Credit: Twitter
Avoid fashion all you want, but the madness of this artistic sphere will nonetheless affect you somehow. Runway trends trickle down from couture "Ehmigawd-no-one-would-actually-wear-that" designs to staple pieces at Forever 21 stores. Beyond clothing, fashion can at times even create social change. In the instance of Rick Owens—I mean, #DickOwens—and his infamous penis-baring pieces at Paris' fashion week, I really hope fashion does in fact affect societal winds.
If you've not been privy to this headline-grabbing debacle (or have been choosing to feign ignorance) allow me to fill you in visually:
Flaccid penises hanging amidst the dramatic drapings in menswear? Yup, that happened. And I'm glad it did. As women, we don't want men to mock or scrutinize our bodies. Thanks to social movements—like the various anti-street harassment campaigns and #YesAllWomen—it's ever-so-gradually becoming less culturally acceptable to do this.
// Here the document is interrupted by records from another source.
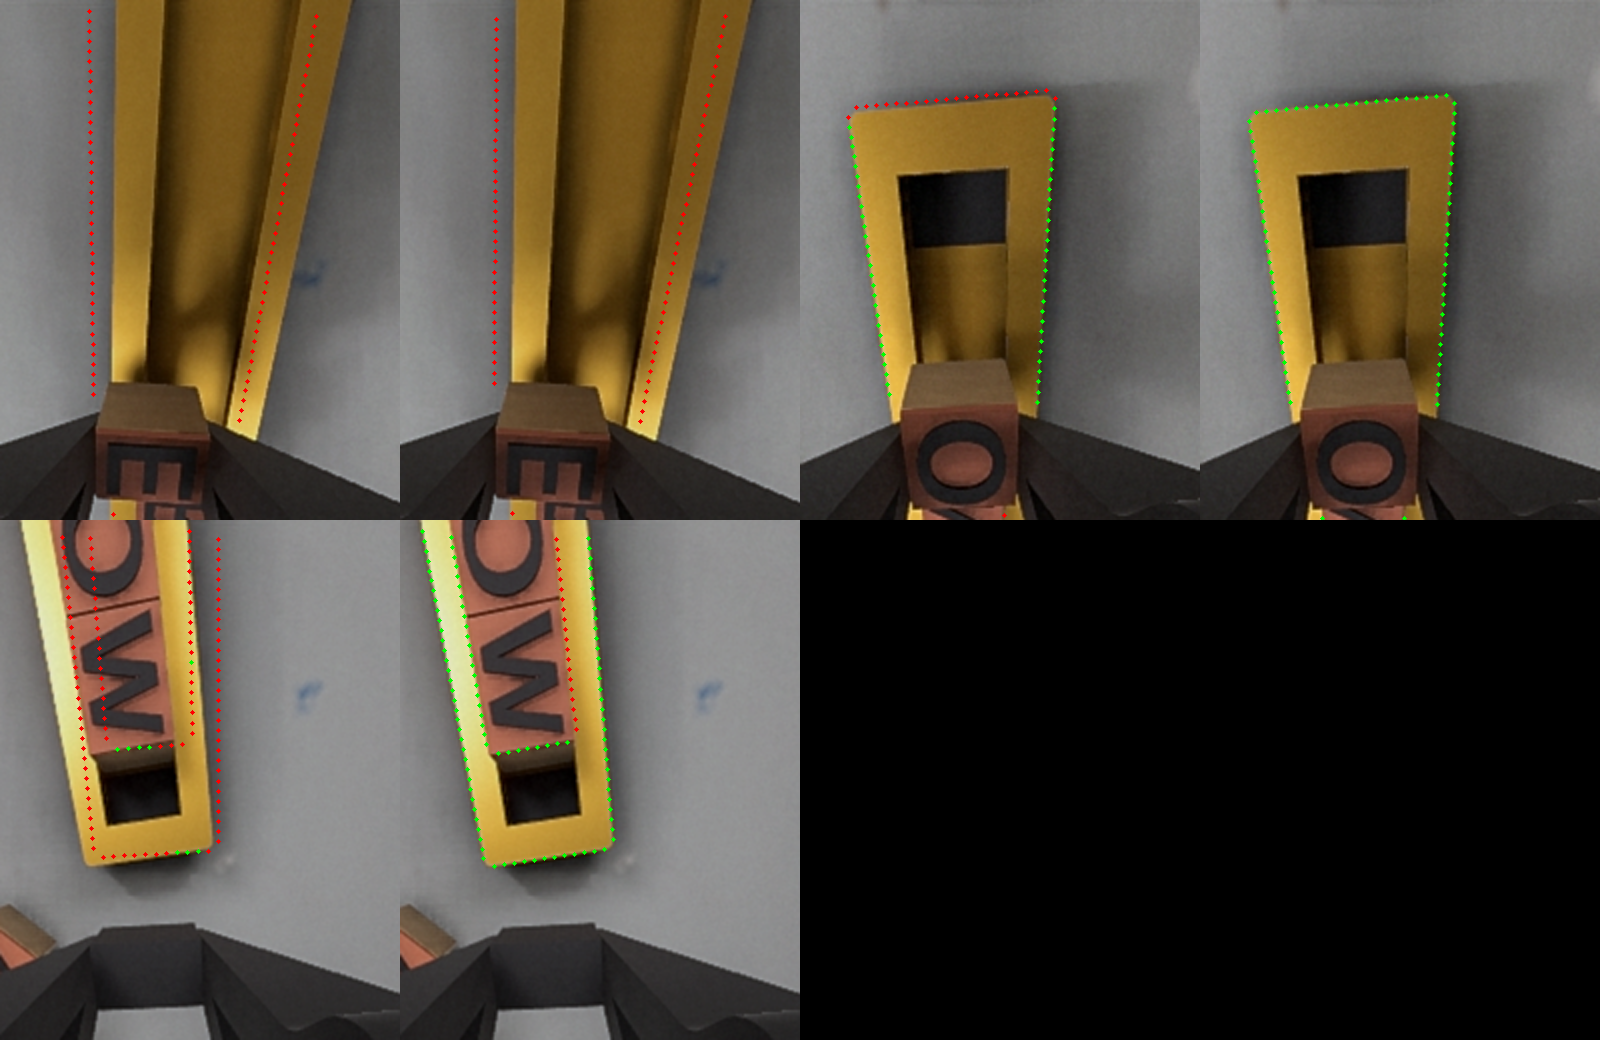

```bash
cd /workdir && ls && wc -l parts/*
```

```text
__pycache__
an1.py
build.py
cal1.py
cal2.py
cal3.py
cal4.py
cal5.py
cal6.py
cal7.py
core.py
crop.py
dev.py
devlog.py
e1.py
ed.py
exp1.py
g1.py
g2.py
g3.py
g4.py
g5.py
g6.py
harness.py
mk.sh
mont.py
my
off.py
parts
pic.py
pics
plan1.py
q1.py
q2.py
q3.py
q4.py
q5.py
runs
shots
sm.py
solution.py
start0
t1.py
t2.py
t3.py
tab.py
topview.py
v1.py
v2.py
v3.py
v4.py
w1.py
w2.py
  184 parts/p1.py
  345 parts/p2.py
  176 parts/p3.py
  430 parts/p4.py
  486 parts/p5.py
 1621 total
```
Don't misunderstand me, we still have a ways to go (I took a five-minute walk outside while writing this and received two hollers and three under-the-breath remarks from strange men—all within five minutes).
But it seems to me that women (regardless of sexual orientation) could also cut down on the mocking of men and their members. I mean, didn't your kindergarten teacher tell ya to treat others the way you want to be treated?
Let's talk size. The average schlong size falls between 5.5 and 6.3 inches (one source says 5.6 inches). A quick look to porn, however, and it's easy to see why guys might harbor some intense length-related anxiety. Though there's no hard data (haha, get it?) on smut star sizes, it's easy to see that these men have considerably larger johnsons than 6.3 inches. And they're always top performers in bed, to boot—they never lose a boner mid-coitus and can hammer with the power of the Energizer Bunny endlessly. As if it's normal. No pressure, real life dudes!
Perhaps it's these influences that allow room for negativity amongst women regarding penis "imperfections." Everything from size, shape, appearance, endurance and so on is scrutinized by women. Tons of women openly detest visible veins. Not surprisingly, many men express insecurities about such features.
With all the pressure men face just regarding the look of their dick, it's no surprise that—sometimes—a man loses his erection during sex. It's normal, and happens for a variety of reasons (including: stress, tobacco use, health issues, medication, etc.), but the sight of a suddenly flaccid dick is open to mockery. Prior to writing this, I took a quick glance at some Internet forums asking folks to reveal their reactions to less-than-satisfactory bouts of sex. Some commented back actual things they said to these poor dudes. Many women are outright cruel when a man loses an erection during sex, and other ladies sometimes applaud this! Granted, no one likes a good thing to end, but insensitivity doesn't help. Here's a sampling of the worst offenders:
"Well, that wasn't worth another notch on my belt."
"Are you gay?"
"I just thought that would last longer."
"You didn't drink whisky tonight, but your dick sure did!"
"Damnit!! *Throws arms up in frustration*"
When I see the penises flouncing about in the Rick Owens show pictures, I think of all these alien pressures that I will never experience. While I wouldn't argue that they are worse than the body scrutiny of a woman (how would I even begin to know?), they are significant in the pain and anxiety wrought. Thus it's my hope Owens' work will be a step forward—akin to Free the Nipple's boob embracing—in normalizing the appearance of penises.
Perhaps us women can reach out to men and find common ground in the discomfort of scrutiny. Like: "Hey dude, you know that shame you feel when a woman laughs at the size of your dick? That's how I feel when you joke about my weight. Not cool, eh?" Feminism is about gender equality—which is harder to achieve when we cruelly deride and objectify men based on their (penises') appearances.